The final shot was the blond man again, but standing beside Ben Toy. This Ben Toy weighed twenty to thirty pounds more than when I’d seen him at the hospital. He was physically impressive to look at. Behind the two men was a white municipal building, a library or courthouse. The blond man seemed to be pointing right at the camera.

I was certain that he was Harley John Wynn.

Soon after I looked at the pictures, I heard a loud creaking noise inside the apartment. I looked across the room, and saw that the front door was slowly opening. I was helpless to do anything but watch it.

First a hat, then Leroy Cooper’s face appeared in a foot-wide crack. “How long you gonna be?” he complained. “Damn, man, you’re, taking too long for this.”

I said nothing to Cooper. I felt as though my skull had been shattered by someone swinging a heavy metal bar. Somehow, the experience had translated into nausea too.

Getting no answer from me, Cooper slowly shook his head. He shut the door again. I heard him swearing outside. Very slowly, I was getting an emotional grasp of the situation I was involved in: I was starting to understand genuine fear of being hurt; the ability to take lives; fast, unexpected death.

Eventually I regrouped and left the building. I sent the three photographs to Lewis Rosten in Nashville. Then I spent the rest of the day visiting psychiatrists and psychologists who’d worked with Ben Toy.

I also ate a pork chop sandwich in a lunch shop run by some Greek men. The chop was silver-dollar size with the bone still in it. Because of the bone, the Greek men couldn’t cut the sandwich. I ate around it, not completely understanding how or why people live in New York City.

That night, after dinner with Alan Shulman, I called home.

My wife Nan said she was missing me, and I was missing her too. Nan knows how to put me on an even keel, and I’d been flying just a little too high in New York.

We talked about the Berryman story, and talking with her I began to feel that I’d accomplished some things.

After we finished, Nan put on my daughters for two minutes each.

Janie Bug said almost nothing. Then she started to cry because her time was up.

Little Cat said she’d pray for me at Trinity Episcopal if I promised to bring her back one of those miniature Empire State Buildings.

That kind of thing (attitude) upsets me, but I don’t know what to do about it.

I tried to go to sleep, but I couldn’t quite get there.

Amagansett, July 13

Random Observation
: I’d been handed a ticket on the fast rail, and I was well on my way to God knew where. It was Tom Wickerdom or bust.

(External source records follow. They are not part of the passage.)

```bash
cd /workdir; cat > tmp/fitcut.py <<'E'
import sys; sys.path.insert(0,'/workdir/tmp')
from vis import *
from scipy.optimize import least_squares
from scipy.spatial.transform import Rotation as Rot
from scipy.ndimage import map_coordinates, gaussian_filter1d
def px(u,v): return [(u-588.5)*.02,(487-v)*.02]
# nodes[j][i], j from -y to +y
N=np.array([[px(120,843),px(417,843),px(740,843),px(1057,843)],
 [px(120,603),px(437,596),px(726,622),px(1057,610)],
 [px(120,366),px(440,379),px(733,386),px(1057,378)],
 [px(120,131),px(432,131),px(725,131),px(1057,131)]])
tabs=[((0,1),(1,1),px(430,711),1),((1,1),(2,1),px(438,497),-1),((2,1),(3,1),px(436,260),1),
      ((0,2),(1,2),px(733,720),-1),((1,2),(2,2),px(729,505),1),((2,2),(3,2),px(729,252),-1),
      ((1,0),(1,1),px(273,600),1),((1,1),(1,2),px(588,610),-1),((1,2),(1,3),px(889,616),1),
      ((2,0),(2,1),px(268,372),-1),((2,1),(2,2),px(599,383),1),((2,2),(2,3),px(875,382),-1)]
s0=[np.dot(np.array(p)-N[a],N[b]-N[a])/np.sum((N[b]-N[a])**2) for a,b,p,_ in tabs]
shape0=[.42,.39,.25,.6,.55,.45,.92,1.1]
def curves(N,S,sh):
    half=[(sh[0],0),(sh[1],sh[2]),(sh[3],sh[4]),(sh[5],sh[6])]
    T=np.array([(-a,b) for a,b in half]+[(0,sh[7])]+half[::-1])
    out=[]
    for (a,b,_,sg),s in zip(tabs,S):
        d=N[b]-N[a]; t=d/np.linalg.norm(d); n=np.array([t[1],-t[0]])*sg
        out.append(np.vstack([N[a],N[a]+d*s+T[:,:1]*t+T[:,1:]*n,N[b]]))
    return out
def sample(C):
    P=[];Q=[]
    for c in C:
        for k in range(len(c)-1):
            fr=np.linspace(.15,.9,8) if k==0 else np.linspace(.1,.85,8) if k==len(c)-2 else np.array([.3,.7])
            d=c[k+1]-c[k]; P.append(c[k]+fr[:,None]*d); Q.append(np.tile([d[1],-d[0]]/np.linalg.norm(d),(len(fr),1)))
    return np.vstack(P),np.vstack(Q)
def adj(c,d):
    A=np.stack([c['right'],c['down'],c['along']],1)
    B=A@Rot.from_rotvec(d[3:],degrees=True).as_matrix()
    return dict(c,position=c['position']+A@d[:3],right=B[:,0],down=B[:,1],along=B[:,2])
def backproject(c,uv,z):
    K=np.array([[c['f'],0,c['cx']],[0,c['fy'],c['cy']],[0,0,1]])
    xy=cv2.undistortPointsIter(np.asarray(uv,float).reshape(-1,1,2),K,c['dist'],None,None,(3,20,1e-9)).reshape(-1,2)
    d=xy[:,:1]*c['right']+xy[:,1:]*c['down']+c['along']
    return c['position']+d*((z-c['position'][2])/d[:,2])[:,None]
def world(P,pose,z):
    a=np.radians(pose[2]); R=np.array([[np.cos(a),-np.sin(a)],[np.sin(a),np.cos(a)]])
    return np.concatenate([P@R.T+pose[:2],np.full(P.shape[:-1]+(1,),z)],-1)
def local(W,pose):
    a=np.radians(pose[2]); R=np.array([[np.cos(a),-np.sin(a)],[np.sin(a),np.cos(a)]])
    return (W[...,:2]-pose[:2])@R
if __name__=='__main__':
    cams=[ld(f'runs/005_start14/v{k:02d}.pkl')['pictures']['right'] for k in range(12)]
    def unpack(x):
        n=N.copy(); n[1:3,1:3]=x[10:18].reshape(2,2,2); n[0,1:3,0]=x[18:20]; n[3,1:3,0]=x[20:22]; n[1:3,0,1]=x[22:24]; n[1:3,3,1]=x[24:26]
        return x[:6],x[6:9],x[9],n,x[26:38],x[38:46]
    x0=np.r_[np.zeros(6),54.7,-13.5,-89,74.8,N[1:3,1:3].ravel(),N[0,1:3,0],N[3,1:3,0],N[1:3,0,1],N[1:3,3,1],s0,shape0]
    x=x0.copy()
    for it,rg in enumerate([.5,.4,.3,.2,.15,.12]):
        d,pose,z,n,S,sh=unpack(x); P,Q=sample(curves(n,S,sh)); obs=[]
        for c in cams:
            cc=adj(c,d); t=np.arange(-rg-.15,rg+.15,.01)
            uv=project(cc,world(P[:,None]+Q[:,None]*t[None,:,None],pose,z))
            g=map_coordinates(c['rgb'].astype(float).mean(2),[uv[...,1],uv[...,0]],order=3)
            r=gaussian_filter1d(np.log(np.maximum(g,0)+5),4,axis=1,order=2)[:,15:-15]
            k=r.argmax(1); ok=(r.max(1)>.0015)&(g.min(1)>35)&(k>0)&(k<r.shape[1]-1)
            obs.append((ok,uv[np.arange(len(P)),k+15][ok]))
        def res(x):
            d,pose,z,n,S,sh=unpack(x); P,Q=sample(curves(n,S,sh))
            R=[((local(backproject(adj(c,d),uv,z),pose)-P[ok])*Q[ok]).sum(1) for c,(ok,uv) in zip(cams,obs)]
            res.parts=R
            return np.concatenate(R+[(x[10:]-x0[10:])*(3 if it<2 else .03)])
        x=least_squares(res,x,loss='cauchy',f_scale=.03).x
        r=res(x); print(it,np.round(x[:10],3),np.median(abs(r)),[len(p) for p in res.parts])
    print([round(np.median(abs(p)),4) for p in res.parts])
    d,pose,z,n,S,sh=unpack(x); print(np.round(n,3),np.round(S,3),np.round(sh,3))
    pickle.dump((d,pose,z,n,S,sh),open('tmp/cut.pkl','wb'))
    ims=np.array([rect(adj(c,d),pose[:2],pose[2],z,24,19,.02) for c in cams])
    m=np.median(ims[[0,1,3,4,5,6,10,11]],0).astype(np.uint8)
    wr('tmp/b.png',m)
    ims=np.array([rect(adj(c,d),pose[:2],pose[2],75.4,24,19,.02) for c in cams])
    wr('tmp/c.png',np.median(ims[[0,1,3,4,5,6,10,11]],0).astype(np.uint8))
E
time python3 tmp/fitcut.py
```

Or was it? I began to remember strange, sad stories about men called “assassination buffs.” I remembered people laughing at the expense of an ex-newsman from Memphis who was still dredging up facts about Martin Luther King’s murder.

My body was trying to accept another northern morning. It was agreeably warm outside, but springwarm.

It was 8
A.M.
and I was badly in need of a caffeine fix. I had to settle for nicotine, American-tobacco style.

Cigarette in hand, I surveyed a big, gray Victorian-style house bordering the yard of William Seward Junior High in Amagansett. I was fingering a rash under my new beard. In retrospect, I think the lack of sleep had caught up with me.

The big house had four white gables and a black Fleetwood sticking out of the garage. The house number told me it was Miss Ettie Hatfield’s place, and I was properly impressed with the living style of the Bowditch nurse.

Miss Hatfield had been night charge nurse on Bowditch for over thirty-five years. Both Shulman and Ronald Asher said she was the only person on Bowditch Ben Toy might have opened up to. Miss Hatfield was a magical old lady, they said. She was the one who’d originally alerted Shulman to the Jimmie Horn references in Toy’s ramblings.

I could distinguish a bald head reading a newspaper inside the house’s darkened living room. Steam was drifting up from a coffee cup on the windowsill.

I slogged up the spongy-wet front lawn, stood on a wet, bristle mat, and tried to get a brass lionhead to make noise for me. The knocker would stick on the downswing—then it would make a sound like
ttthummm.
Stick, then
ttthummm.

“Doesn’t work right.” A man’s voice finally came from inside. “I’m coming around. I’m coming around.”

He of the bald head, an ancient fellow in a plaid shirt with black string tie, finally opened up the front door.

He was Miss Hatfield’s father, and he appeared to be well into his nineties. He shook from Parkinson’s disease, he told me, but other than that, everything was shipshape.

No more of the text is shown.